E não se enganava. Ao segundo dia de marcha, Vetilio avistou ao longe, em um valle immenso, grande numero de Carros de guerra, e Cavalleiros, e por traz d'elles, negrejando, Catervas de peões, que pela direcção que traziam, com certeza vinham sobre Corduba com intenção de assediar o exercito romano, ahi na capital da Turdetania. Era o instante opportuno. Vetilio manda organisar em columna todos os seus infantes: aos flancos os seus Carros, com os projectis incendiarios; a Cavalleria mais atraz, destinada a envolver as tribus lusitanas durante o ataque.
Desde que as tropas romanas fôram avistadas pelos Lusitanos, um grito immenso como de alegria retumbou nos áres, como os renchilidos e apupos ou atruxos com que se distinguiam as varias povoações lusonias; e d'entre esse ruido escutava-se o ecco de cantos, de hymnos, que davam uma animação indescriptivel ao movimento dos combatentes.
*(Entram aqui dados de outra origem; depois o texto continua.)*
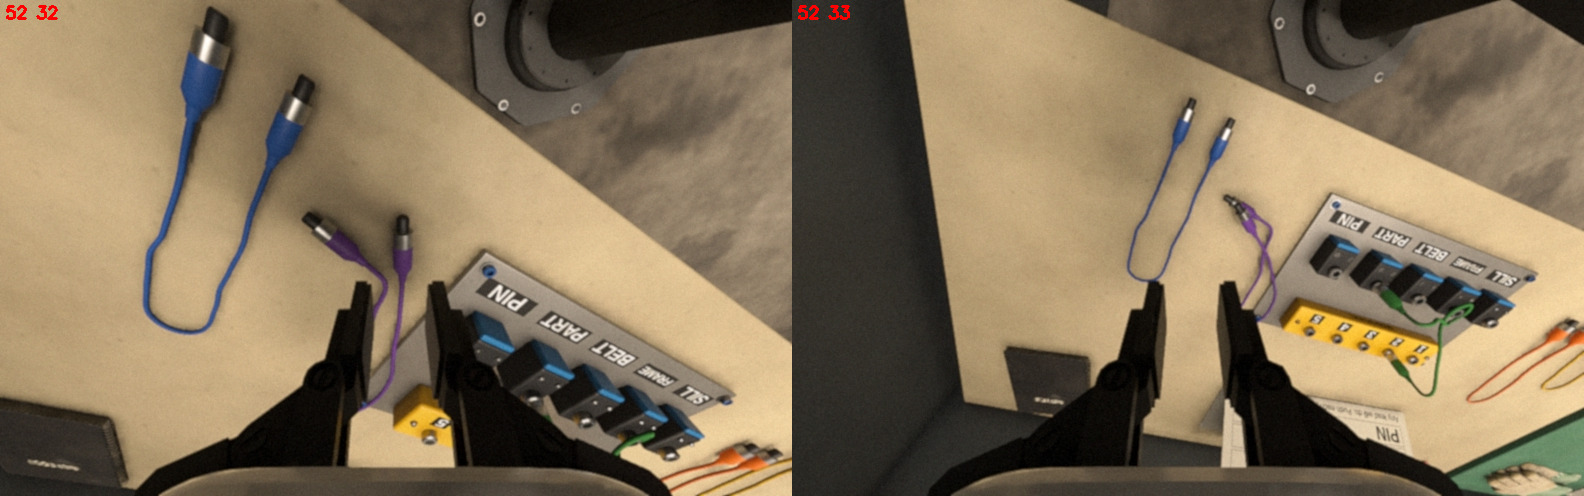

Vetilio contava com o enthusiasmo dos Lusitanos no primeiro assalto, e reservou todas as suas forças para sustentar o pezo d'esse primeiro impeto. E a carga dos peões lusitanos foi imponente, mesmo incomparavel. Valeu-lhe ao Consul o sangue-frio que soube mantêr; e foi assim, que subitamente reconheceu, que o exercito dos Lusitanos, tão numeroso como o seu, e que não constava de menos de dez mil homens, não tinha cohesão entre si; faltava-lhe a disciplina, e mais do que isso pela ordem de combate descobriu que essa multidão compacta não tinha um general, que sustentasse intelligentemente o commando. O numero extraordinario dos combatentes lusitanos complicava a sua propria segurança, pela falta de um chefe digno d'este nome. Este relance de Vetilio bastou para abranger a situação, e no seu espirito entrou a segurança de que seria certa a victoria. E tirando partido da situação comprehendeu que para vencer era a melhor condição empenhar-se em uma batalha campal com todas as suas tropas; por que embora os Lusitanos aguerridos apresentassem um egual numero, faltava-lhes o commando, o que tornava perigosa a sua situação em campo raso. As Legiões estavam então formadas com quatro mil infantes de linha, que se dividiam em trinta manipulos ou companhias, manobrando em campanha como a unidade tactica de uma divisão moderna. E esses manipulos ou companhias, agrupavam-se em cohortes ou batalhões, em numero de dez.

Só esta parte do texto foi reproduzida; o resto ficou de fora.